The market intelligence firm reported that global app downloads and weekly active users for ChatGPT grew 11% and 5%, respectively, from the previous week, while in-app purchase revenue rose by 6%.
However, the chatbot has faced a series of glitches and minor outages over the past week due to surging traffic from the viral image-generation tool.
"We are getting things under control, but you should expect new releases from OpenAI to be delayed, things to break, and occasional slow service as we manage capacity challenges," an OpenAI co-founder said on Tuesday.
The widespread use of the AI tool for Ghibli-style art has also sparked debate over potential copyright issues.
"The legal landscape of AI-generated images that imitate Studio Ghibli’s distinctive style remains uncertain.
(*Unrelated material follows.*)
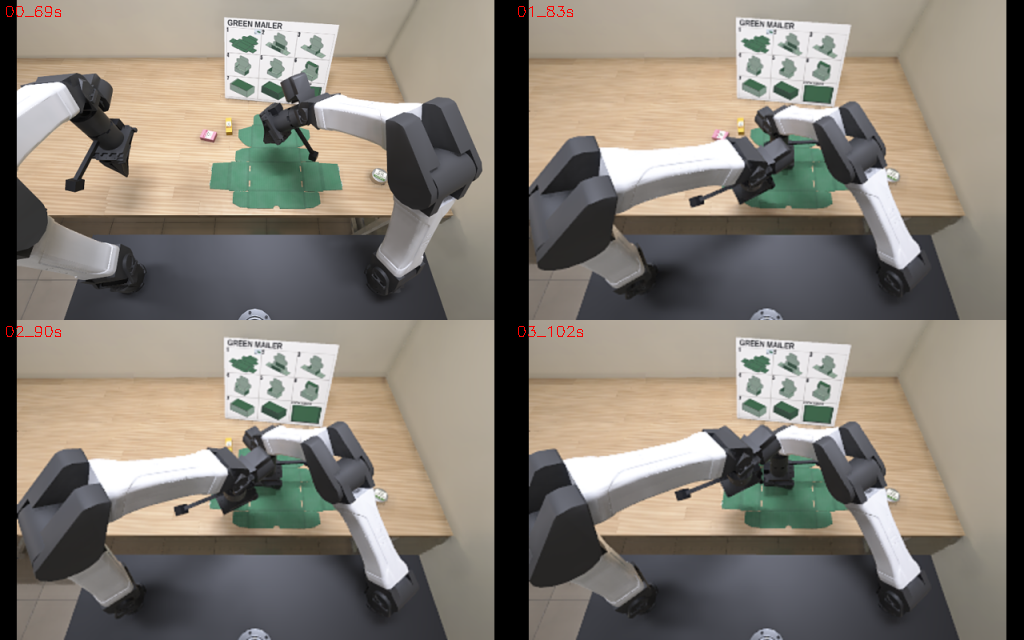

Copyright law generally protects specific expressions rather than artistic styles themselves," said Evan Brown, a partner at law firm Neal & McDevitt.
OpenAI did not immediately respond to a request for comment on the data used to train its AI models and the legality of its latest feature.
Following the trend's explosion last week, past comments from Studio Ghibli co-founder Hayao Miyazaki on AI-generated images resurfaced online.
"I am utterly disgusted," Miyazaki had said in 2016 after being shown an early AI-generated render. "I would never wish to incorporate this technology into my work at all."